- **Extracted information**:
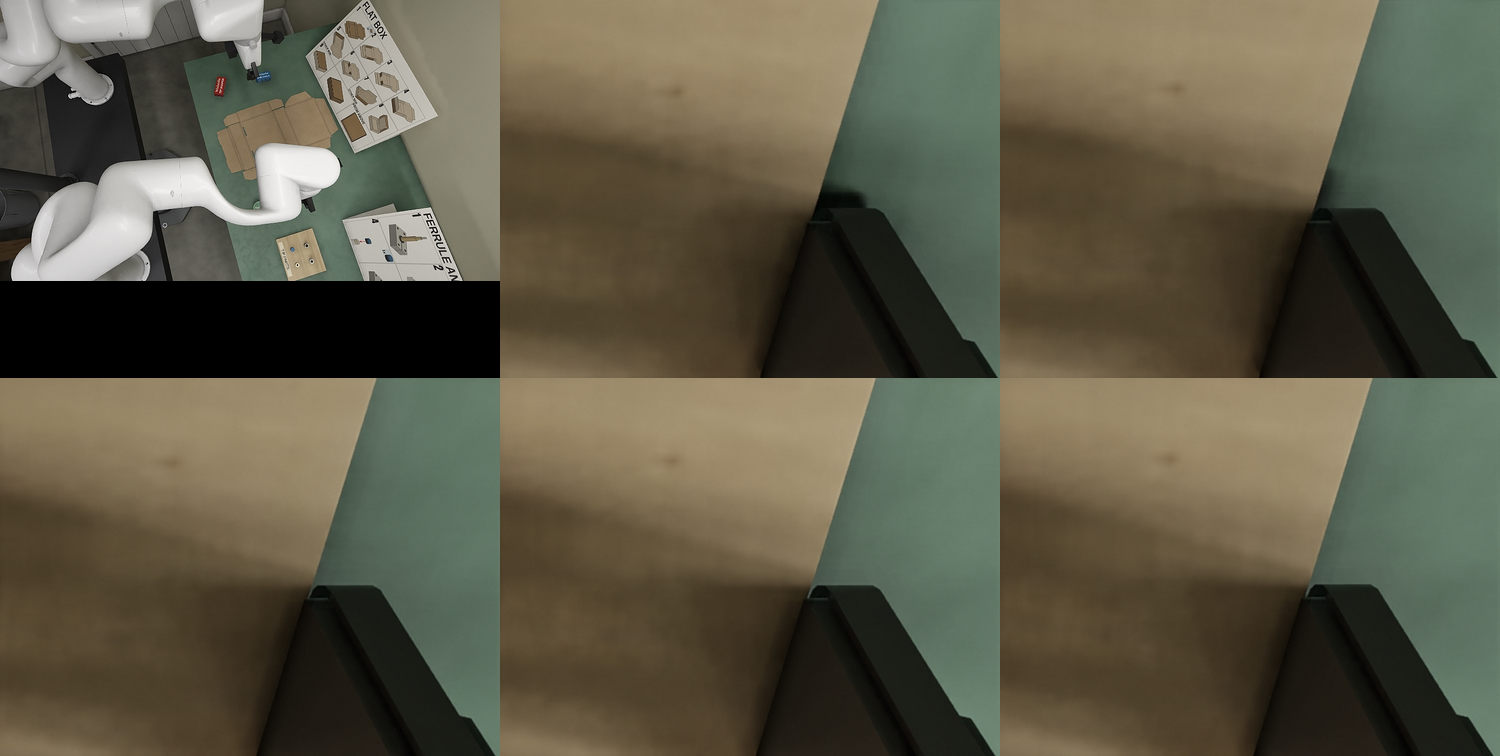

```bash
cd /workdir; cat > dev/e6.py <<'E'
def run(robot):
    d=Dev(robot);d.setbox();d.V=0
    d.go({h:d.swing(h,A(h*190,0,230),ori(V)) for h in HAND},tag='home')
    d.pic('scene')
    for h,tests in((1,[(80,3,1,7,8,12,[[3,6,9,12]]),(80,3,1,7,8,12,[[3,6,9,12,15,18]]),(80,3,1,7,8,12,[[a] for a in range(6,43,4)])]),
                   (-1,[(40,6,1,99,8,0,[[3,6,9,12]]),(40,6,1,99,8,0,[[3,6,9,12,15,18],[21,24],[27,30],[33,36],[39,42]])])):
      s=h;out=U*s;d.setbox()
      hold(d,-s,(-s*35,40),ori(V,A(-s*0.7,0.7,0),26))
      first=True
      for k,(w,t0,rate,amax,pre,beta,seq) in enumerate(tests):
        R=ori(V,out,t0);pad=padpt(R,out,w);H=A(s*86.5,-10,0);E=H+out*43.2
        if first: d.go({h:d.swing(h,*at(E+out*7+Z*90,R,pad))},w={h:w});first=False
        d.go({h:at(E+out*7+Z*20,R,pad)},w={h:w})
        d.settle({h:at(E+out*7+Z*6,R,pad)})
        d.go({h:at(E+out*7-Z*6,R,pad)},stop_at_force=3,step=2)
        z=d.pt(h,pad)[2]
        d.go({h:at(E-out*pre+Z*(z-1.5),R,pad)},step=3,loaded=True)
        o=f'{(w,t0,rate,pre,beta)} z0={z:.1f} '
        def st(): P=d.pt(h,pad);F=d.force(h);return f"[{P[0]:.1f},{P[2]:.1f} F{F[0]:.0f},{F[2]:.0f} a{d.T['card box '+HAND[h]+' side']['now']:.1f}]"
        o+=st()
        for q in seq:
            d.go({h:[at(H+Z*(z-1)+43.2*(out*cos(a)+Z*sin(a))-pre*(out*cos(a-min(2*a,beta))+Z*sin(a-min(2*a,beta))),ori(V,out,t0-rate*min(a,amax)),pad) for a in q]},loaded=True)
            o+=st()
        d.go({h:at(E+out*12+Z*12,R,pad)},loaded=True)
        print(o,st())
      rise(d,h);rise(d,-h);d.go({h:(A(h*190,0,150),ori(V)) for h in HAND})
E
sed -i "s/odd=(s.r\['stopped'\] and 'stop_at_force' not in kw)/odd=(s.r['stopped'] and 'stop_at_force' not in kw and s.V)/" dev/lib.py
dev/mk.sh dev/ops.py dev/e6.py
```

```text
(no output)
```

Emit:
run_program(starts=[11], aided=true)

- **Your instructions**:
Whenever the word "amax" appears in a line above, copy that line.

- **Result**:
      for k,(w,t0,rate,amax,pre,beta,seq) in enumerate(tests):
            d.go({h:[at(H+Z*(z-1)+43.2*(out*cos(a)+Z*sin(a))-pre*(out*cos(a-min(2*a,beta))+Z*sin(a-min(2*a,beta))),ori(V,out,t0-rate*min(a,amax)),pad) for a in q]},loaded=True)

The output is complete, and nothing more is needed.